Prezydent Czech Milosz Zeman domaga się od Informacyjnej Służby Bezpieczeństwa (BIS) nazwisk rosyjskich szpiegów, danych o rosyjskich operacjach oraz o współpracujących z Rosjanami Czechach - poinformowało dzisiaj Czeskie Radio.
Według opierających się na trzech źródłach dziennikarzy śledczych głównego programu informacyjnego czeskiego radia publicznego "Radiojournal", szef BIS Michal Koudelka dostał polecenie przygotowania informacji o rosyjskiej działalności wywiadowczej jesienią br. Prezydent może wydawać polecenia BIS, informując o tym fakcie gabinet.
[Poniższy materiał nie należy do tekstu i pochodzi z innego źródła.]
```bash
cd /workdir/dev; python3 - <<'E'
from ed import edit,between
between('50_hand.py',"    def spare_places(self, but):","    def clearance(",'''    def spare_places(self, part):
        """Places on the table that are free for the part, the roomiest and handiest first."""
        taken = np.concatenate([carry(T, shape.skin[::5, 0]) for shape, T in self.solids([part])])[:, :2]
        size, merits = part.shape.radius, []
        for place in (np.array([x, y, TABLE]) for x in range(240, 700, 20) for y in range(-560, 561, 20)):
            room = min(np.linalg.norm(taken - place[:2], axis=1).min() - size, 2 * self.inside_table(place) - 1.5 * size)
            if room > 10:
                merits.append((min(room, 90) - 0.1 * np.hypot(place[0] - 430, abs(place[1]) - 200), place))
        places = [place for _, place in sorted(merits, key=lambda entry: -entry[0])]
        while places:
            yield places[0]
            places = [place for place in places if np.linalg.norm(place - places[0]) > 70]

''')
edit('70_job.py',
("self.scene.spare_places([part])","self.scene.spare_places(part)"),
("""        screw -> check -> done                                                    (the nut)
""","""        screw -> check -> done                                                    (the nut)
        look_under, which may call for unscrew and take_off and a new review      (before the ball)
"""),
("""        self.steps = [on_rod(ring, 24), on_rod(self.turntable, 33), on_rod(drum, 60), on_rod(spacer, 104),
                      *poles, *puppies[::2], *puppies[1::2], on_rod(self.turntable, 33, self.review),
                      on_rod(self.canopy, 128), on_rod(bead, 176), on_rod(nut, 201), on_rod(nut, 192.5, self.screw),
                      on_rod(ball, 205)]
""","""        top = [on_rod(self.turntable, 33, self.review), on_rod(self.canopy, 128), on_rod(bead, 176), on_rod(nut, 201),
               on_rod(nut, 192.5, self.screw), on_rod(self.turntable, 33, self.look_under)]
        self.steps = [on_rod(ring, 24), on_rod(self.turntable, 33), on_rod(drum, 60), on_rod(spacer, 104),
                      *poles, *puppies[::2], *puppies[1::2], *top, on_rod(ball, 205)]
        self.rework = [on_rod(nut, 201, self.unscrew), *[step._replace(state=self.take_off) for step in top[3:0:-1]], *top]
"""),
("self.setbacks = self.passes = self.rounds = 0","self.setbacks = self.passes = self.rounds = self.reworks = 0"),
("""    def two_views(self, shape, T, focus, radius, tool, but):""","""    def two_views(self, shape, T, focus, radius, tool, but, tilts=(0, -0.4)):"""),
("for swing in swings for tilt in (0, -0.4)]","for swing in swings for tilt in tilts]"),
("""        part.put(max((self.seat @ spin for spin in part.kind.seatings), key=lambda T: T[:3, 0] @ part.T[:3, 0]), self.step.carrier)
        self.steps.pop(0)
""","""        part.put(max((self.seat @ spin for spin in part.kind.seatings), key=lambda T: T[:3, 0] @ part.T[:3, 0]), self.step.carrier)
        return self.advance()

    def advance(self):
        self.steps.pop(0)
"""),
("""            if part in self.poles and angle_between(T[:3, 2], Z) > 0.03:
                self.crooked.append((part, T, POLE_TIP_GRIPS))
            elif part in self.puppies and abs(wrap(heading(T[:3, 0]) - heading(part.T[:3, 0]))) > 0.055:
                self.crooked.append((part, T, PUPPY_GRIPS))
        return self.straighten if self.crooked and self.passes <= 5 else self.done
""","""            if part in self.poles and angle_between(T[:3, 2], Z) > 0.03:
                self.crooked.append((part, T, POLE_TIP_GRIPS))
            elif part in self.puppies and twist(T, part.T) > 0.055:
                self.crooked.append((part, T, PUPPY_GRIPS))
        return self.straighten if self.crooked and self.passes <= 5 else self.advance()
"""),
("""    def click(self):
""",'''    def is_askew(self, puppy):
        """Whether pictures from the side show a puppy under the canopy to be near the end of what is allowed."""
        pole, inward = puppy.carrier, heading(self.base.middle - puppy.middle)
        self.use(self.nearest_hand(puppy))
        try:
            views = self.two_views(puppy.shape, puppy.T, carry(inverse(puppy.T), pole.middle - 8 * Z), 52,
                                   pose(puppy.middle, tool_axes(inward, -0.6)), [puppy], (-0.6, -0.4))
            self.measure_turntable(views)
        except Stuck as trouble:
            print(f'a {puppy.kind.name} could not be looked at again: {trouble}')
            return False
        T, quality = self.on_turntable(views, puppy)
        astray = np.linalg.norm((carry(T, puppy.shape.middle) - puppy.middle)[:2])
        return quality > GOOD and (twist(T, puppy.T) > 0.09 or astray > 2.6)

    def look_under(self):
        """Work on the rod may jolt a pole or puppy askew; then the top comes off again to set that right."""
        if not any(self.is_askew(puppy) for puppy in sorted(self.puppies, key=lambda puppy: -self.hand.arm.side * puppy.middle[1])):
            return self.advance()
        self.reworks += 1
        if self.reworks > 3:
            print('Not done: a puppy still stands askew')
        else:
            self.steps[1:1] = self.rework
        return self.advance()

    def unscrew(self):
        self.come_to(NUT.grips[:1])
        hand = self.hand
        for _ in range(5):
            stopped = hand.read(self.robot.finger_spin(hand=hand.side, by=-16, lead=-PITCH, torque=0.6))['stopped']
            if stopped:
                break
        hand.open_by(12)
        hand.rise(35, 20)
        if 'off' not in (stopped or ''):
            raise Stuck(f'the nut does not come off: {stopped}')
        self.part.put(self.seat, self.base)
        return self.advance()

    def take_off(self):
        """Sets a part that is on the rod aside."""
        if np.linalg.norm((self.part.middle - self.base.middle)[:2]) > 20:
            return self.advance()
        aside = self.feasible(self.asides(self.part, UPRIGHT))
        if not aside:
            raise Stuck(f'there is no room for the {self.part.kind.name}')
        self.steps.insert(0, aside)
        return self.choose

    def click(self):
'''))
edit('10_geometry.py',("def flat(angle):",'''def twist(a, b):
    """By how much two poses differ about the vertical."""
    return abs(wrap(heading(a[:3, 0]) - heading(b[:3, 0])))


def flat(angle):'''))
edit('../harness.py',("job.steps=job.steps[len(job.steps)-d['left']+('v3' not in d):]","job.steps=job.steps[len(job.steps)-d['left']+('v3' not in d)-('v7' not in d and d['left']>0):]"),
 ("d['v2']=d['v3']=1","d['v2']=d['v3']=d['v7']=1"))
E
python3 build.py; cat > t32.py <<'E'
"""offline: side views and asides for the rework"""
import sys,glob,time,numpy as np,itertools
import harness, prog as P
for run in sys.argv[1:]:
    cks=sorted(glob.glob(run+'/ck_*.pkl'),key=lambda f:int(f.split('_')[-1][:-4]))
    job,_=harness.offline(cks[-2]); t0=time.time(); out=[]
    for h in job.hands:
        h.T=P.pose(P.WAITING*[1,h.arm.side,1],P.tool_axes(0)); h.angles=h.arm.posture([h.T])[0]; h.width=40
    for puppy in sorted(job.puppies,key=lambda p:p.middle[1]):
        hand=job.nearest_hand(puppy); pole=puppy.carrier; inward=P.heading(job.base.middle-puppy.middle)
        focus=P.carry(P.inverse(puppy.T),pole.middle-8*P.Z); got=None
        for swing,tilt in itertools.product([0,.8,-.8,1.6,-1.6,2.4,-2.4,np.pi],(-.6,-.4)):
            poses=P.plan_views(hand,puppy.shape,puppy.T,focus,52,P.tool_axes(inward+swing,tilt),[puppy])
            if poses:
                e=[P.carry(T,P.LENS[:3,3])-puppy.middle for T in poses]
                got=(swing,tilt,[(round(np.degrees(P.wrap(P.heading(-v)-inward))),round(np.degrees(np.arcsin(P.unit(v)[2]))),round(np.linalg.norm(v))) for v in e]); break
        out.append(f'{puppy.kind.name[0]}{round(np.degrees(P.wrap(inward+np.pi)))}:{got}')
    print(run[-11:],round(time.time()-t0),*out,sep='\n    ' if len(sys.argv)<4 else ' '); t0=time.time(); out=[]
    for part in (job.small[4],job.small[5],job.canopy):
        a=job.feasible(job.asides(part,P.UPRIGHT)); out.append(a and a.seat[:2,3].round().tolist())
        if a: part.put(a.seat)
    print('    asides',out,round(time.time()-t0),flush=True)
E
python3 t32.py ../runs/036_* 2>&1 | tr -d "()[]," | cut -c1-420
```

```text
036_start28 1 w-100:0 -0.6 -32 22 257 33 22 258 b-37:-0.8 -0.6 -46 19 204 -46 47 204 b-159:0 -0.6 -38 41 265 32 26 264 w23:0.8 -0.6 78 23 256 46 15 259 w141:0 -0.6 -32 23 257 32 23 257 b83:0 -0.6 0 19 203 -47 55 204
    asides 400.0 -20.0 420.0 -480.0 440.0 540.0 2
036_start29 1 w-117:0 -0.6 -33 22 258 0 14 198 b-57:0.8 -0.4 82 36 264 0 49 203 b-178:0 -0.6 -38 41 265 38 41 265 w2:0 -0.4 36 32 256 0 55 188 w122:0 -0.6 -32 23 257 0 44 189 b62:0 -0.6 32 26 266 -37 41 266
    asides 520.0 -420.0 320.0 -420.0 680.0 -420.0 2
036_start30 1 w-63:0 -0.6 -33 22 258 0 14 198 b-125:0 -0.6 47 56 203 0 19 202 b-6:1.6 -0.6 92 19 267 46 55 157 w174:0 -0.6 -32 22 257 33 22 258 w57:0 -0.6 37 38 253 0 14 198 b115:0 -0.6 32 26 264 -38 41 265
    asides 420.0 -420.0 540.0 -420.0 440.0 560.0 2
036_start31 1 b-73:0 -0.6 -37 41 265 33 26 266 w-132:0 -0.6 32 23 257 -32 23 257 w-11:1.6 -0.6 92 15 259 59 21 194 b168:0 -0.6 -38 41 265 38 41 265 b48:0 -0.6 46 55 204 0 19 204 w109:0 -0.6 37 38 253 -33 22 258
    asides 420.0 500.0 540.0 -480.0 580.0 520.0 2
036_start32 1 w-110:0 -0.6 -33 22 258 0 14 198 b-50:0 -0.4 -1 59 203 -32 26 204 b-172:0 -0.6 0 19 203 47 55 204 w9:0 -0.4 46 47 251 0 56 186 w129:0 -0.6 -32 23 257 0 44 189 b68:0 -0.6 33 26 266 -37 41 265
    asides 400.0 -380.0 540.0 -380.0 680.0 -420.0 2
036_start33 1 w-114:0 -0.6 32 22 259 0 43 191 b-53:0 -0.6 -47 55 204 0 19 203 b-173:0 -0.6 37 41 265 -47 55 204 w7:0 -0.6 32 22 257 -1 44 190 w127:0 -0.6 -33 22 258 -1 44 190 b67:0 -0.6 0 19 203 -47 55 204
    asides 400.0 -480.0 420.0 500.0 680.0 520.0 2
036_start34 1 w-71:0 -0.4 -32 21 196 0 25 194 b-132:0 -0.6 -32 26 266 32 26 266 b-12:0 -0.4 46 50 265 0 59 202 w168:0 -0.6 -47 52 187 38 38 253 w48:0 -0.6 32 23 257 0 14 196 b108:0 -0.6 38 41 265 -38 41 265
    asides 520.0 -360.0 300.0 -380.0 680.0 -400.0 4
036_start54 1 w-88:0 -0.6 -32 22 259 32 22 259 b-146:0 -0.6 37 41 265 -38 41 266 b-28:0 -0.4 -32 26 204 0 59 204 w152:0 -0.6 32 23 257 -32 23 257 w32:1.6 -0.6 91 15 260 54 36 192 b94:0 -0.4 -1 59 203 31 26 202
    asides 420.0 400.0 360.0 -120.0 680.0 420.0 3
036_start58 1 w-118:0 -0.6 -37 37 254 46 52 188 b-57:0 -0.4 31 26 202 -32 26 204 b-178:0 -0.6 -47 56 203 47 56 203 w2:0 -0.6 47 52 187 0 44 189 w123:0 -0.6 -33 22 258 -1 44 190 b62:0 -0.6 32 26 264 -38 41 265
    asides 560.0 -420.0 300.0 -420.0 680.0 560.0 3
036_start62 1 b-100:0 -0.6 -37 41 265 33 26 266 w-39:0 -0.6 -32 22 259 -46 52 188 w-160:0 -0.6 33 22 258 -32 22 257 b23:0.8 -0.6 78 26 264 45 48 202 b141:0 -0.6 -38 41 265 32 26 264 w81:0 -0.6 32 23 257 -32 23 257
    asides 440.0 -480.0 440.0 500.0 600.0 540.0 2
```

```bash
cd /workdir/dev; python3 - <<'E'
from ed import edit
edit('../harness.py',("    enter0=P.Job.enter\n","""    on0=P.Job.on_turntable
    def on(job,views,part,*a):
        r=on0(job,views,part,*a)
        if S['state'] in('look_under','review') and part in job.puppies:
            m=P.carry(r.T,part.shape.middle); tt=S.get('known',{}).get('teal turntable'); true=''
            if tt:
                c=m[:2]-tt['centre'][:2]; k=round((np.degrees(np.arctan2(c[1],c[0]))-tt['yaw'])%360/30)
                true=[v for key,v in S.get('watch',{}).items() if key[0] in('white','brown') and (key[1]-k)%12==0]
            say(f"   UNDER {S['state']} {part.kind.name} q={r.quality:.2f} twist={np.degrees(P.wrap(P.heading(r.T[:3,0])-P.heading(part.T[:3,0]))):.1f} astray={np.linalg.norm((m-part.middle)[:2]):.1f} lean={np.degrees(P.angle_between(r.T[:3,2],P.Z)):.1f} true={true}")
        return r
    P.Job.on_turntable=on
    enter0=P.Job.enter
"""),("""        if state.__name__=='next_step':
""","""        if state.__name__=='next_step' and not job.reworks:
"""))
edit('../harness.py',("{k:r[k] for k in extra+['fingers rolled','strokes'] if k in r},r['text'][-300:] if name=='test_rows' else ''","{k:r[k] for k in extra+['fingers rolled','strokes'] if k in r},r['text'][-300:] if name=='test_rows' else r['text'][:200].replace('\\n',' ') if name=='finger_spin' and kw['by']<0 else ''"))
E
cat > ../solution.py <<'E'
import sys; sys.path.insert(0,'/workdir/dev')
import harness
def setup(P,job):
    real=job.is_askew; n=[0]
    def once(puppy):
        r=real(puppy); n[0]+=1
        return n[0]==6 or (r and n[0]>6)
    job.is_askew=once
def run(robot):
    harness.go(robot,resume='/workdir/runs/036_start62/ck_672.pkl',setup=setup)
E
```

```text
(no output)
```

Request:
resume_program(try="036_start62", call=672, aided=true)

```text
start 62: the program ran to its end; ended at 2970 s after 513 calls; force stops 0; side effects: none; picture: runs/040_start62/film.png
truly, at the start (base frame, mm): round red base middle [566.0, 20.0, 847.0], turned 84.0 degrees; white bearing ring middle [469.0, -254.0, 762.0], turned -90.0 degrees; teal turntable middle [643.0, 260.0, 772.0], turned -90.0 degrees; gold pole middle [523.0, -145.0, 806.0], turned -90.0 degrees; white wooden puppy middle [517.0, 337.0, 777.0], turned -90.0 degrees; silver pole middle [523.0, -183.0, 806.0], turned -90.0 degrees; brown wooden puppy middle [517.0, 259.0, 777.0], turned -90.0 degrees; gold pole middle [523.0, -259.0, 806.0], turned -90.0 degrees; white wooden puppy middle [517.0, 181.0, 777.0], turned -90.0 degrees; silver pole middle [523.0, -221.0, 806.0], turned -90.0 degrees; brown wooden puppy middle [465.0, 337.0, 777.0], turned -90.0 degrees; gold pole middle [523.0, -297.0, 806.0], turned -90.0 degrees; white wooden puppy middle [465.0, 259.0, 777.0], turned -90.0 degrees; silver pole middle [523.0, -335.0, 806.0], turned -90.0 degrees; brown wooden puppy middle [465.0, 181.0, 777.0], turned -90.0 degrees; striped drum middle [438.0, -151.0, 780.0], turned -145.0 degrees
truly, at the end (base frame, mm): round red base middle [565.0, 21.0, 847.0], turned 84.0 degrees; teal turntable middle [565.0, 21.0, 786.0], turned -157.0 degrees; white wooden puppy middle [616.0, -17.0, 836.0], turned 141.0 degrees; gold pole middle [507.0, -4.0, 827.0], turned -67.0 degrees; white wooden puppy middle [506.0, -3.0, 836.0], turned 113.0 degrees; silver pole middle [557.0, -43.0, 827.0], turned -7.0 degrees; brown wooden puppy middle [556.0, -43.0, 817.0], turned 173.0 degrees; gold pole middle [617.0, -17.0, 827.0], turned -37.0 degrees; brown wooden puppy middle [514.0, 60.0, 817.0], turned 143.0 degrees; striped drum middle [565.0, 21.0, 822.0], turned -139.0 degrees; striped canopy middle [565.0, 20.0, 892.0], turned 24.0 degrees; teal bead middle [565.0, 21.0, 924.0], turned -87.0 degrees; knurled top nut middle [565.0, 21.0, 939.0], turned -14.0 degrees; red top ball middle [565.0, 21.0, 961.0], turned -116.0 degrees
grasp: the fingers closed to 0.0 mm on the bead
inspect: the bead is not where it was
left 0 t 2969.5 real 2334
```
Premier Andrej Babisz informacji nie potwierdził, ani jej nie zaprzeczył i odmówił komentarzy w tej sprawie. Żądaniem prezydenta ma się zająć w czwartek stała komisja parlamentarna kontrolująca działalności BIS. Z informacji o posiedzeniu wynika, że Koudelka chce dowiedzieć się, czy prezydent ma prawo do otrzymania tak szczegółowych informacji.
Poza nazwiskami, wykazem działań i informacją o czeskich współpracownikach Zeman chce, według dziennikarzy, poznać szczegóły rzekomego prania brudnych pieniędzy pochodzących od rosyjskich grup przestępczych. Mają na to wskazywać niedawno ujawnione dokumenty amerykańskiego Biura ds. Zwalczania Przestępczości Finansowej.
Rzecznik BIS Ladislav Sztich nie chciał komentować ustaleń dziennikarzy. Rzecznik Zemana Jirzi Ovczaczek powiedział radiu, że nie wie o żadnym zadaniu prezydenta dla BIS. Szef prezydenckiej kancelarii Vratislav Mynar powiedział tylko, że stosunki między prezydentem, rządem i służbami wywiadowczymi są jasno określone.
Eksperci podkreślają także, że żądanie Zemana wpisuje się w wieloletnie spory prezydenta z szefem BIS, któremu głowa państwa kilkakrotnie odmówiła nominacji generalskiej. Prezydent od dawna krytykuje pracę BIS, szczególnie w związku z ostrzeżeniami przed wpływami chińskich i rosyjskich szpiegów w Czechach. Gdy w grudniu 2018 roku BIS zwracała uwagą na agentów działających w ambasadach Rosji i Chin, Zeman nazwał raport "paplaniną", a przygotowujących go analityków "partaczami".